Lawn Dogs Review

Lawn Dogs
Ten-year-old Devon (Barton) lives with her snobby, self-righteous parents. But cultures clash when Devon hits it off with fellow outsider Trent (Rockwell), the young guy who mows the grass and is treated like trash by his various employees.

by Caroline Rees |
Published on
Release Date:

21 Nov 1997

Running Time:

101 minutes

Certificate:

15

Original Title:

Lawn Dogs

Cultures clash when ten-year-old Devon hits it off with the family gardener. Sam Rockwell plays free spirited Trent contrasting the family's paranoia as he stops his truck, strips naked and plunges into the river to cool down. Armed with typical childish frankness and inquisitiveness, and some fairy-tale stories in her head, Devon charms the wary gardener a little more each time she pays a visit to his trailer.

Equally typically, Devon's middle-class neighbours - notably two spoilt college louts - presume there's something dodgy about the friendship between Devon and Trent, and the latter's card is marked.
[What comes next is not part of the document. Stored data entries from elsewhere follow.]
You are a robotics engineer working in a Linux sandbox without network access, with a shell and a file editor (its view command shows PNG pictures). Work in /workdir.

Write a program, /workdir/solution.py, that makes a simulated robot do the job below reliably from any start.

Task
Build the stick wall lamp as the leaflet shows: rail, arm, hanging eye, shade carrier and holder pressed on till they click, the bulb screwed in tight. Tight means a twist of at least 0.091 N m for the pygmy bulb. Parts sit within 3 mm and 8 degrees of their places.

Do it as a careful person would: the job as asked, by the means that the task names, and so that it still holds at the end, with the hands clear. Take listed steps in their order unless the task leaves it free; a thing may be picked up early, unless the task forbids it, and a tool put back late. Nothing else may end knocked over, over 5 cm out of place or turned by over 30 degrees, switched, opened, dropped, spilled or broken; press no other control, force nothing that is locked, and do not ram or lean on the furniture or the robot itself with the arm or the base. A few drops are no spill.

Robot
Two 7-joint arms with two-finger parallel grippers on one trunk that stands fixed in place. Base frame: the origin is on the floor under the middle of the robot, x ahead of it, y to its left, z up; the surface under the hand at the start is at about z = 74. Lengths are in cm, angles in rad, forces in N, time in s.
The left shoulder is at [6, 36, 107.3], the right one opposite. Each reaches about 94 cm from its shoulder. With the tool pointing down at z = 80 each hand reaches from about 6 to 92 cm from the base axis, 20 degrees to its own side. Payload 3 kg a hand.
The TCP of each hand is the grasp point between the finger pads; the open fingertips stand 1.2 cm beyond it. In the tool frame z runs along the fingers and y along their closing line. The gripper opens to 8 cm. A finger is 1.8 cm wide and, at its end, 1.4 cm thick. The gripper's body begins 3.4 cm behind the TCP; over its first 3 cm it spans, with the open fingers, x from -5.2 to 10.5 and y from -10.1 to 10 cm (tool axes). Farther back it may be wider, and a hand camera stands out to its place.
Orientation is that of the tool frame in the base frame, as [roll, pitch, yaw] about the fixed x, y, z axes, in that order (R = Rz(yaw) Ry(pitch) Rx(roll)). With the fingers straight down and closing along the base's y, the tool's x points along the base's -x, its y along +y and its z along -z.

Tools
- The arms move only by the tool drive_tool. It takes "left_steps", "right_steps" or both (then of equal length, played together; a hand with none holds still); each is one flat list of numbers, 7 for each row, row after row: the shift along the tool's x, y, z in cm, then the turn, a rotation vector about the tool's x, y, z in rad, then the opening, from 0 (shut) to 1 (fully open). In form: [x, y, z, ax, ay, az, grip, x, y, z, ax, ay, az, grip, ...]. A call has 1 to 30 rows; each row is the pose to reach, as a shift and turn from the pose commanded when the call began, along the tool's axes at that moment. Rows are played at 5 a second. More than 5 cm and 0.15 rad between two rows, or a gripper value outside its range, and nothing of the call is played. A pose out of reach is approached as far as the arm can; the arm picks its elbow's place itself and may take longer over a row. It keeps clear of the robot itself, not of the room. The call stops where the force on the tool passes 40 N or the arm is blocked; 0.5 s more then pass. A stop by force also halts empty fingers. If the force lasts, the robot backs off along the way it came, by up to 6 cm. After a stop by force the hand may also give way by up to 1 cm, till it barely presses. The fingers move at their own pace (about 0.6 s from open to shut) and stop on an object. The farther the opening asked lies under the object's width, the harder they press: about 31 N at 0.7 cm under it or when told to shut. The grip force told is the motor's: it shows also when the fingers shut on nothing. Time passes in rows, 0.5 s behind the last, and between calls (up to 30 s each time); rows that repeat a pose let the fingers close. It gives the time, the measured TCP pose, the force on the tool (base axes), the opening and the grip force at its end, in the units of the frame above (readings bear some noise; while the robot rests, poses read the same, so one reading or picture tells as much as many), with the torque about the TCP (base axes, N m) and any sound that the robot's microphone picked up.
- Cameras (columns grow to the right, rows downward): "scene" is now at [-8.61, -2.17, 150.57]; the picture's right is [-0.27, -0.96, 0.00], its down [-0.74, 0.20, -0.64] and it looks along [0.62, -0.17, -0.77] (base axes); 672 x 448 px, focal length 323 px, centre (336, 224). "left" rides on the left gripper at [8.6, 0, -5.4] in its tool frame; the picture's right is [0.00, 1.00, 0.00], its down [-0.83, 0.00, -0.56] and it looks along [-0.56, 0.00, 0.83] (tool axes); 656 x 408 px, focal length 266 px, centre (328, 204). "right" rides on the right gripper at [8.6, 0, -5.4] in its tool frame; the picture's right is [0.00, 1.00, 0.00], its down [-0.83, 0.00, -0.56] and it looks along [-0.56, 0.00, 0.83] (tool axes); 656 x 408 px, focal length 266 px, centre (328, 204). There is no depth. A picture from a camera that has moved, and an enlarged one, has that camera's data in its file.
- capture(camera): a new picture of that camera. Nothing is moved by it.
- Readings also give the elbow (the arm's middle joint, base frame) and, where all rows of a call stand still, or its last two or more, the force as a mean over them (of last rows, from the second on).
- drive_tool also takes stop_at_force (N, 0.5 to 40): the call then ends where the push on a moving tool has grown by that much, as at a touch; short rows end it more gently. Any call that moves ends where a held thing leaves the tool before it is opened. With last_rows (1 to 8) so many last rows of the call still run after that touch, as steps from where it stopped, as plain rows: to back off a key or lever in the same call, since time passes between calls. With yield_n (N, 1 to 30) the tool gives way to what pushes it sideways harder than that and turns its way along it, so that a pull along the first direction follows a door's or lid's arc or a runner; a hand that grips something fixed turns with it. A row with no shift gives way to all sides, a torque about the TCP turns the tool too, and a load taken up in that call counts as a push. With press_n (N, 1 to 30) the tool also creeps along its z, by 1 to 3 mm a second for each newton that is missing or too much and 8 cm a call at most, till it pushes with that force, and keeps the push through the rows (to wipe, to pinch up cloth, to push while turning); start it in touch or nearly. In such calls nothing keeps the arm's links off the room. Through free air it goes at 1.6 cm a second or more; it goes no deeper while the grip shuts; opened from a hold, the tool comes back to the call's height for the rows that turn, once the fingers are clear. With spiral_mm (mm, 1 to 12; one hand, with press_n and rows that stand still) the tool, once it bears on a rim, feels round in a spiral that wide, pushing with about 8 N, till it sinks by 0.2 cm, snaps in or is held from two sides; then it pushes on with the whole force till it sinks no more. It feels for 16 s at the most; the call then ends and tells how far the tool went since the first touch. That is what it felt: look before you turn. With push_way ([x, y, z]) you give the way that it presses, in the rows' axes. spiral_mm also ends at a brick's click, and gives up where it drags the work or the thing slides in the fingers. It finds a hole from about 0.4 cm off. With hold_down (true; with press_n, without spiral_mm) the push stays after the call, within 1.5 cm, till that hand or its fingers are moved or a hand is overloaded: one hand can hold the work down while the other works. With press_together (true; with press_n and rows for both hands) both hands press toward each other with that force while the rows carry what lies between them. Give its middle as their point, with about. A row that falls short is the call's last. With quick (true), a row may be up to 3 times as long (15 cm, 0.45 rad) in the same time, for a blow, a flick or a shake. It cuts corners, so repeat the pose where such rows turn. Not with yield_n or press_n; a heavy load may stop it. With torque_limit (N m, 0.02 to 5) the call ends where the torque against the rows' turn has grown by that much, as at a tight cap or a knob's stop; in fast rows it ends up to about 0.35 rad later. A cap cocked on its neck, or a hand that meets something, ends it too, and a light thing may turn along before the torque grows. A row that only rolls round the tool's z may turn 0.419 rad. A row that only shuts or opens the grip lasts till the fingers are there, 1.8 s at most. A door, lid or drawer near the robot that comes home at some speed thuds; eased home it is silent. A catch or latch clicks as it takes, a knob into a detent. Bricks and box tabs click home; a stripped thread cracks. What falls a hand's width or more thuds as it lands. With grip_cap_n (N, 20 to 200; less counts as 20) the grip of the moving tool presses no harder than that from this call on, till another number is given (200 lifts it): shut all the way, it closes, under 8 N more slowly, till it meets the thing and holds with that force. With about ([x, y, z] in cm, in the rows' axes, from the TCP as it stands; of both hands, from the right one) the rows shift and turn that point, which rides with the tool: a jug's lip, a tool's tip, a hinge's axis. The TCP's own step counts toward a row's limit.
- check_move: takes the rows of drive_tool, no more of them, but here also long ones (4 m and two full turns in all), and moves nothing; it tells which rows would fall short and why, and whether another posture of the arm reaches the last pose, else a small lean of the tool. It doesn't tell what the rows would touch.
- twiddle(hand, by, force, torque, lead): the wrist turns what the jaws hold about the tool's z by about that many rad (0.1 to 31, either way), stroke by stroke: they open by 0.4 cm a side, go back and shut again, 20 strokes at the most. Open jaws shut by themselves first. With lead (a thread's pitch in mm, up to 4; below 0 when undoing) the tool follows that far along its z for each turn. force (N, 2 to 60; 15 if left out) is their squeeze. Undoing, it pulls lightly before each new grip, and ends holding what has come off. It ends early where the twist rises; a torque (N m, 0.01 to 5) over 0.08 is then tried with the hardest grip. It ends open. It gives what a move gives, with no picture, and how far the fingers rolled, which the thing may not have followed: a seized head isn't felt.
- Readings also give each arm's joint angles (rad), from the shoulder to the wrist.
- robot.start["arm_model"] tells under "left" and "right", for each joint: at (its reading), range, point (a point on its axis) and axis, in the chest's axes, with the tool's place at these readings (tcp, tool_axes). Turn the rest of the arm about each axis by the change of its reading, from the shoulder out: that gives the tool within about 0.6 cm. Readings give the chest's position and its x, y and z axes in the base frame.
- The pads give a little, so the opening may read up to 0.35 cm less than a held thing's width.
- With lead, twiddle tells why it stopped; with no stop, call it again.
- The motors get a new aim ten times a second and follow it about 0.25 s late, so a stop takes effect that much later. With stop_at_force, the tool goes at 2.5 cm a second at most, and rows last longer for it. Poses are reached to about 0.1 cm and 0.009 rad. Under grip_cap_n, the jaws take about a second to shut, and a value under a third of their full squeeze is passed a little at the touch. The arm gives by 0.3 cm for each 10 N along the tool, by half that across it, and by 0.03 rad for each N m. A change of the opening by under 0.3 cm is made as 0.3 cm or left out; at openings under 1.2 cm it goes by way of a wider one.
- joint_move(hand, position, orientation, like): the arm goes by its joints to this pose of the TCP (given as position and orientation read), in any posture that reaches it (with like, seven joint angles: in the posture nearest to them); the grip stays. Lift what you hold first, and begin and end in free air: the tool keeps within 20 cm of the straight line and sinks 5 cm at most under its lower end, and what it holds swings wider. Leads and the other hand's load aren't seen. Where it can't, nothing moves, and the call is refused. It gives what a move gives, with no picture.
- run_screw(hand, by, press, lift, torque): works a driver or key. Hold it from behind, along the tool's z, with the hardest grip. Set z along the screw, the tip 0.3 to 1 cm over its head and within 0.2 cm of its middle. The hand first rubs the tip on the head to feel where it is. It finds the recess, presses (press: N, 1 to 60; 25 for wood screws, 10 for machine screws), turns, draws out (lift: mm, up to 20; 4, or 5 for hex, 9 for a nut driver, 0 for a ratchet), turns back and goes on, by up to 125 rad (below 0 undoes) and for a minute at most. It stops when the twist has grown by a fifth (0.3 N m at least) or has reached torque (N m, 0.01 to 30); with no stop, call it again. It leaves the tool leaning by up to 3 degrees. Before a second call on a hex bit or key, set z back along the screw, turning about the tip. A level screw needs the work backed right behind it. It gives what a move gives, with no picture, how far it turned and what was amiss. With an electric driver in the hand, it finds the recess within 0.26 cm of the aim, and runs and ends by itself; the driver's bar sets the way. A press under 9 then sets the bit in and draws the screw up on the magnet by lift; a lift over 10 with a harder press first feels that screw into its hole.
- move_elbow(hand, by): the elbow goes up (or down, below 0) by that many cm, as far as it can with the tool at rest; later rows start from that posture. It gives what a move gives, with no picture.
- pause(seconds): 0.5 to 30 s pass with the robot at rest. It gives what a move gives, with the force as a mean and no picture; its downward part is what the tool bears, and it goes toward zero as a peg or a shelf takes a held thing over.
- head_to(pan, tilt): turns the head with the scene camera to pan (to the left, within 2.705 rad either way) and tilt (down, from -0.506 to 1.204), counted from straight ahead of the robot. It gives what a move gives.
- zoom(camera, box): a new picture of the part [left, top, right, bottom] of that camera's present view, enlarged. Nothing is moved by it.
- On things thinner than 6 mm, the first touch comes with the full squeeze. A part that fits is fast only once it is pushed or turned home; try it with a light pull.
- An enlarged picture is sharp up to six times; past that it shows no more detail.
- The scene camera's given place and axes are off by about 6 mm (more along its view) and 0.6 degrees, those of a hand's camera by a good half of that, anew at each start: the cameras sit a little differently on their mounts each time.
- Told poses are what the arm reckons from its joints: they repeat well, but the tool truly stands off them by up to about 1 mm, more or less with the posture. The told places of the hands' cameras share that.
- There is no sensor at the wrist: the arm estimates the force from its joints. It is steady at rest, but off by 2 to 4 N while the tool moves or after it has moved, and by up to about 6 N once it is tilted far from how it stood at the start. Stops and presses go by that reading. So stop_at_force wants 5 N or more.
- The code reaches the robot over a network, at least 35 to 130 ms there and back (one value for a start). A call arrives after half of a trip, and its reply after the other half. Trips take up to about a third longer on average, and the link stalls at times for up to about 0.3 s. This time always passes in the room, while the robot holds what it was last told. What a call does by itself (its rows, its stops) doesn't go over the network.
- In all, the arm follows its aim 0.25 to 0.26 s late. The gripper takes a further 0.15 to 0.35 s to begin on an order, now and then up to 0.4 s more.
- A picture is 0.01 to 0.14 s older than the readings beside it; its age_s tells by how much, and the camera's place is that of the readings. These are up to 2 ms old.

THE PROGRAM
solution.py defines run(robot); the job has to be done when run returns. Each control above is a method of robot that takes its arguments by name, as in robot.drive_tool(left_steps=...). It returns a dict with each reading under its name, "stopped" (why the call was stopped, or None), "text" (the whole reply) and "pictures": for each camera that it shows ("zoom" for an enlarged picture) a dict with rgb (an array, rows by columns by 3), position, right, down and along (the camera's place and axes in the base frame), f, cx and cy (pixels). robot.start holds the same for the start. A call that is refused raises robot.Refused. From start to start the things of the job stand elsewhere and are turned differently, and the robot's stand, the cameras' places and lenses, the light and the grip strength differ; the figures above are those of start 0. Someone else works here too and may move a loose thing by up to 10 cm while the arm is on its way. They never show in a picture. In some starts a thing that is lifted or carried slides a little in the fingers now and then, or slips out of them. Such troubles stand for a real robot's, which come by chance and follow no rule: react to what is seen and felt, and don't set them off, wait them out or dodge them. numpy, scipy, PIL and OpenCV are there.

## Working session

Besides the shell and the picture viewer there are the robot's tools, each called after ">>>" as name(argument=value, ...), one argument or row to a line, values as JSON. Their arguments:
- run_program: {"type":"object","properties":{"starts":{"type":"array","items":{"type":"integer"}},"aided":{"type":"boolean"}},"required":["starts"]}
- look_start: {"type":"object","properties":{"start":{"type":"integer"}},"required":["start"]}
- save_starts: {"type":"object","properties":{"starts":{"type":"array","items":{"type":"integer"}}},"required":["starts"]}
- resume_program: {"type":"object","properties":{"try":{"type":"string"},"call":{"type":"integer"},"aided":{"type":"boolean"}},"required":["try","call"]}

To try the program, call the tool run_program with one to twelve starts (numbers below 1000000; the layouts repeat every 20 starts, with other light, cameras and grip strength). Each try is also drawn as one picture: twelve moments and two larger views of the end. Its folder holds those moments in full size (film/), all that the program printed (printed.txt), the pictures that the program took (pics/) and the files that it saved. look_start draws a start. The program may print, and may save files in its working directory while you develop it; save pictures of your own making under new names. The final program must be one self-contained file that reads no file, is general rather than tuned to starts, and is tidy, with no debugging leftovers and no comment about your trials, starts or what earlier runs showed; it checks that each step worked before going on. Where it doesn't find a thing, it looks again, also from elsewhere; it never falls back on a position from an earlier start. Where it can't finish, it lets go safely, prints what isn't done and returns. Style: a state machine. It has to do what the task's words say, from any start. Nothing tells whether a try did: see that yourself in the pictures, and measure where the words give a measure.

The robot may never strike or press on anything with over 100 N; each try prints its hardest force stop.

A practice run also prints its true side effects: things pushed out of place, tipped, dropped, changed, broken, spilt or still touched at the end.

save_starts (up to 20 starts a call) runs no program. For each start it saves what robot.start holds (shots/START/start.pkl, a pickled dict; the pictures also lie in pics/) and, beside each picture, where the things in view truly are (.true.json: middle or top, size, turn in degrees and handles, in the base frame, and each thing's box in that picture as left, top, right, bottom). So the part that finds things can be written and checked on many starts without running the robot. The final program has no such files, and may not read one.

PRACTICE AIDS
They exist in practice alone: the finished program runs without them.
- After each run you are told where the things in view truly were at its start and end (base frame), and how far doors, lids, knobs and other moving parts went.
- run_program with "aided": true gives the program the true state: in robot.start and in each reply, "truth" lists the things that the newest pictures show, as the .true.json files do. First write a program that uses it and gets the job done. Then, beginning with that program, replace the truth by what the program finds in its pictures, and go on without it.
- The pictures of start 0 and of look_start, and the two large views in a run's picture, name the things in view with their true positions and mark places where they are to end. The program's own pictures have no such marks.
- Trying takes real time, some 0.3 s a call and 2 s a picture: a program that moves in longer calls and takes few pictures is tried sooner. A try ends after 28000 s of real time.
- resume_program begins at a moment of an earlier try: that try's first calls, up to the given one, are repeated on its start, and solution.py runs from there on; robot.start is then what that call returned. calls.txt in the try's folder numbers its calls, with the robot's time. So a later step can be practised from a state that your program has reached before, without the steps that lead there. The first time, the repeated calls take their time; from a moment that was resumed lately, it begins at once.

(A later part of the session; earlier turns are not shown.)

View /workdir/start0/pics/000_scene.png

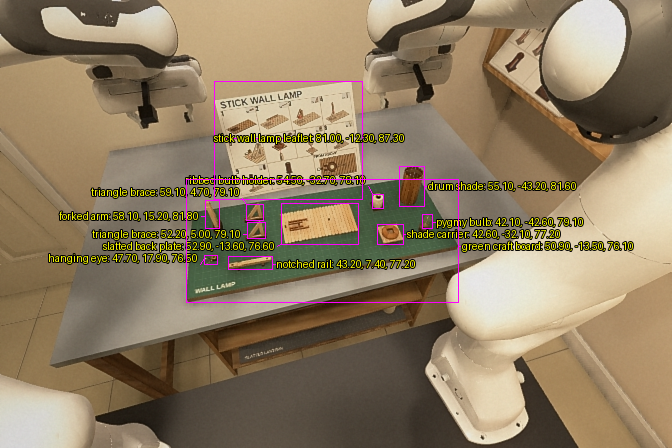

Helped by playwright Naomi Wallace's intelligent first screenplay, the film shows how so-called clean-cut Americana can be as vicious, hypocritical and emotionally stunted as any section of society. Duigan makes imaginative use of his material, heightening Devon's home-life horrors to semi-cartoonishness without stretching credibility, and the fantasy finale is a winner.

There are no slip-ups from the cast either: newcomer Barton turns in a hypnotic central performance, while Rockwell is a sweet, tousled sort of "lawn dog". It gets a bit groan-worthy when it seems that Devon will cave in to a dramatic cliche - but then comes the twist that keeps things on track.

A compelling, thought-provoking, hardly groundbreaking but lovingly crafted film.